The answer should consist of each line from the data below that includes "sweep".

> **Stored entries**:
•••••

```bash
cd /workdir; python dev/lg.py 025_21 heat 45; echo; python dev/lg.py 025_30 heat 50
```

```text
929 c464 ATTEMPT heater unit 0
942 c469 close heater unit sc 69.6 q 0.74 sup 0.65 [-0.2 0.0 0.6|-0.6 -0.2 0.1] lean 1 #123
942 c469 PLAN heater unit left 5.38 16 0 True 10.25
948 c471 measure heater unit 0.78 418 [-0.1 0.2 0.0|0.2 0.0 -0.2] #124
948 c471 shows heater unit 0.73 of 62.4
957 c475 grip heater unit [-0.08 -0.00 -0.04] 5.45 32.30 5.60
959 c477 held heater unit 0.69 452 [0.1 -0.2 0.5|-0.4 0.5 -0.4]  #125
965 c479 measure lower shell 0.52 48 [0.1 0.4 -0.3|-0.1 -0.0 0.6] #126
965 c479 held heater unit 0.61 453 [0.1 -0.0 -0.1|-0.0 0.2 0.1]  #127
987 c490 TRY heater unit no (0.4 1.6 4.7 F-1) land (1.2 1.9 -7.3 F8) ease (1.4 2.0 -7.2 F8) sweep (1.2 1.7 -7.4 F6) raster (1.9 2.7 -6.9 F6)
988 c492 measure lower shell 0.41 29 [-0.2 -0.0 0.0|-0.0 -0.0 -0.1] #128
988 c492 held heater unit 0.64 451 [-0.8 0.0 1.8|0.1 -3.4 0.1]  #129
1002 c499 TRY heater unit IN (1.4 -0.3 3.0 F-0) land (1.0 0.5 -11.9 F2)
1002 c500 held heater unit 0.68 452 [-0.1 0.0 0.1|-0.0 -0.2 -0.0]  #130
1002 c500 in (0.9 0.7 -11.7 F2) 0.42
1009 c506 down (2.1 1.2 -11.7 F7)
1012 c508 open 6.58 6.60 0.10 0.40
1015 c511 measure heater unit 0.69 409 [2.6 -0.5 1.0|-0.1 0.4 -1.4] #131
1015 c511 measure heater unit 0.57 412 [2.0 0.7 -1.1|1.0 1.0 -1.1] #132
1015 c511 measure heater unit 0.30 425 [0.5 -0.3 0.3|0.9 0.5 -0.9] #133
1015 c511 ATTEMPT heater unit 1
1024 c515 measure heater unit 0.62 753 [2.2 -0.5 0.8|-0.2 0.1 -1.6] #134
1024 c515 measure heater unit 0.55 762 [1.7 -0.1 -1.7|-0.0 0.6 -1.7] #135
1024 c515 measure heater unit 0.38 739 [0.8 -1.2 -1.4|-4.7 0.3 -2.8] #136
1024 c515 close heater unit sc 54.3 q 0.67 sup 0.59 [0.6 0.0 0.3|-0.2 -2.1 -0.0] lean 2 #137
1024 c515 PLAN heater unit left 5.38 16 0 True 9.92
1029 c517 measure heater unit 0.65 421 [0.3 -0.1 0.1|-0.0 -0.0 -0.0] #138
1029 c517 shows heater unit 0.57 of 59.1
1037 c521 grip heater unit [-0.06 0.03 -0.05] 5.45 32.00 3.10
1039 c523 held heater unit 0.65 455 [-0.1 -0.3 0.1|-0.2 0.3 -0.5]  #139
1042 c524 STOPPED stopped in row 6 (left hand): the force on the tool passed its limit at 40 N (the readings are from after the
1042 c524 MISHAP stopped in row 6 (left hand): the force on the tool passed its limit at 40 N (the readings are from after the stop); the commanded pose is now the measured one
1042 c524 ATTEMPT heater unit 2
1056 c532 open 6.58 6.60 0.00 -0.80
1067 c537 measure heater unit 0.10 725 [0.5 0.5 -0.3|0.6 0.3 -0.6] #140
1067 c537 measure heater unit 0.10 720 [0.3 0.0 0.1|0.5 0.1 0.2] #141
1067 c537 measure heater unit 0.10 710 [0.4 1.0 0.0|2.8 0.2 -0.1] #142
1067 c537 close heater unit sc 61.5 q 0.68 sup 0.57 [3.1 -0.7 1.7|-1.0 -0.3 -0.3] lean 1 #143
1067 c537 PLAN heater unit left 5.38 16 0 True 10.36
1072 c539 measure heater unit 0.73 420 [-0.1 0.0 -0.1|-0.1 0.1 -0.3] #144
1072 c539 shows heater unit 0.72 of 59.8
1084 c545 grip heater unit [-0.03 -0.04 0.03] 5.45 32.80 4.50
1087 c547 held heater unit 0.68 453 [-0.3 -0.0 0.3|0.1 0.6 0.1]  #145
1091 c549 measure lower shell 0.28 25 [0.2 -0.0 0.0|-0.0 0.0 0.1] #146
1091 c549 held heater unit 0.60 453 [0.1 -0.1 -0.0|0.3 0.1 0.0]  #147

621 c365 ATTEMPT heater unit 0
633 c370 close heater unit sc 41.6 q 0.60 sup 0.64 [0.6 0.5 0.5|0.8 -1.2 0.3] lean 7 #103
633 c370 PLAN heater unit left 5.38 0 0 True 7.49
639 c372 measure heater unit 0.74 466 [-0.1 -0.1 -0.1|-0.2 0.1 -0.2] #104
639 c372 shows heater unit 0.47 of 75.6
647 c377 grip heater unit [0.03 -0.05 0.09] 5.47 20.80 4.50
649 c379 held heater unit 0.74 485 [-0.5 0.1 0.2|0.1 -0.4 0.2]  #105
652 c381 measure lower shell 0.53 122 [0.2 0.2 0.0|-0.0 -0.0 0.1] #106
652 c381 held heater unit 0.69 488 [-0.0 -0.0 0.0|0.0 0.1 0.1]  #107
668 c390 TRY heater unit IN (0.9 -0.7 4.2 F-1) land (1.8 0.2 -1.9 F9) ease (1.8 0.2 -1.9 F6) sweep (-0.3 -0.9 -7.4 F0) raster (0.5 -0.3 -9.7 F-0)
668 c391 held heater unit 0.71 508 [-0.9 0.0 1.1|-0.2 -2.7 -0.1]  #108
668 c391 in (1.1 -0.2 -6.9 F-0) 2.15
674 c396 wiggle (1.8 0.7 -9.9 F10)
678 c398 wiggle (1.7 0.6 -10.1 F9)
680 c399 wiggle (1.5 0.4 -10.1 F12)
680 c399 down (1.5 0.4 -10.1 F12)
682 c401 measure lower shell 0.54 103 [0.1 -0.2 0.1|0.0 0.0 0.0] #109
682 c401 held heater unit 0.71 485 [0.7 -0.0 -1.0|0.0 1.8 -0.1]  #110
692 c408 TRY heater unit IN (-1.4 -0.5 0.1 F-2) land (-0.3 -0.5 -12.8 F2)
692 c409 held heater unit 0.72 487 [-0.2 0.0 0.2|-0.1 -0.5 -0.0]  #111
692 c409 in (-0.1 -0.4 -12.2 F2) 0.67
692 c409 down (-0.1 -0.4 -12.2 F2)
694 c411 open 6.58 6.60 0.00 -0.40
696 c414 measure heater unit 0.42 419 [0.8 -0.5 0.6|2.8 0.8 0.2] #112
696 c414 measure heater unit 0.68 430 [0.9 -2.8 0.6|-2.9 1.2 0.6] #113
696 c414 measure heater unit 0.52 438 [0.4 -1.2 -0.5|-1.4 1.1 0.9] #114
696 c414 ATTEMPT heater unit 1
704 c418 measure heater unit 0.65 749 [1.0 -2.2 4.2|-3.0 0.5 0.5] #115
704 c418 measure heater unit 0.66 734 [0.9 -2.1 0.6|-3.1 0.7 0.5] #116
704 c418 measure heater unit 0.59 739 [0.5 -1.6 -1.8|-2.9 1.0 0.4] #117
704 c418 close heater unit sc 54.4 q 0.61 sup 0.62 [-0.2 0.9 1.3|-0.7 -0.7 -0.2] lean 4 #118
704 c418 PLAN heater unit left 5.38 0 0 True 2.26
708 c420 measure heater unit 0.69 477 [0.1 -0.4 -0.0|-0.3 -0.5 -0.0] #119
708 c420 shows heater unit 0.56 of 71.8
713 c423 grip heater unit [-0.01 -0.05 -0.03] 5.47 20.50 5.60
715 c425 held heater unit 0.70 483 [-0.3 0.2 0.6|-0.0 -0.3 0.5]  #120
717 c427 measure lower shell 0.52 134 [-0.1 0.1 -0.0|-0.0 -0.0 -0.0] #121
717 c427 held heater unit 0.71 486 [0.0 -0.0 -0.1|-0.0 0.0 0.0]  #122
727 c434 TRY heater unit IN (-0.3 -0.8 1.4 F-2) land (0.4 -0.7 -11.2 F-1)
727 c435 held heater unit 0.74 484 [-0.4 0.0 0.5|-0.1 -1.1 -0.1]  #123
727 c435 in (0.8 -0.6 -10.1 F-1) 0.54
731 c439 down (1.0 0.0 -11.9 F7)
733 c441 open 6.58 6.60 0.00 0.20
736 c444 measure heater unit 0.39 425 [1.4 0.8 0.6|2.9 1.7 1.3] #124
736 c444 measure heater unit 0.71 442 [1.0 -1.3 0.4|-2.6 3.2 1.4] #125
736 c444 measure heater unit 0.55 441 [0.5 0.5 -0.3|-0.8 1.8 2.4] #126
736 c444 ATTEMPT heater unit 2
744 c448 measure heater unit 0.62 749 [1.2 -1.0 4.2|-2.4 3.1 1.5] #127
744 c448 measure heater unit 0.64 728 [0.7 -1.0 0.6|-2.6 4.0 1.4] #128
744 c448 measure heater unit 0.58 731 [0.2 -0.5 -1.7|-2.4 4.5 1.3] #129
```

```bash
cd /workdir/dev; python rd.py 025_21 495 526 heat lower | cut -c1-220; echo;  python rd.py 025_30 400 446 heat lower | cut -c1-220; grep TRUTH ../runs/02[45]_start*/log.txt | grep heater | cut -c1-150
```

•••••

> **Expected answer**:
987 c490 TRY heater unit no (0.4 1.6 4.7 F-1) land (1.2 1.9 -7.3 F8) ease (1.4 2.0 -7.2 F8) sweep (1.2 1.7 -7.4 F6) raster (1.9 2.7 -6.9 F6)
668 c390 TRY heater unit IN (0.9 -0.7 4.2 F-1) land (1.8 0.2 -1.9 F9) ease (1.8 0.2 -1.9 F6) sweep (-0.3 -0.9 -7.4 F0) raster (0.5 -0.3 -9.7 F-0)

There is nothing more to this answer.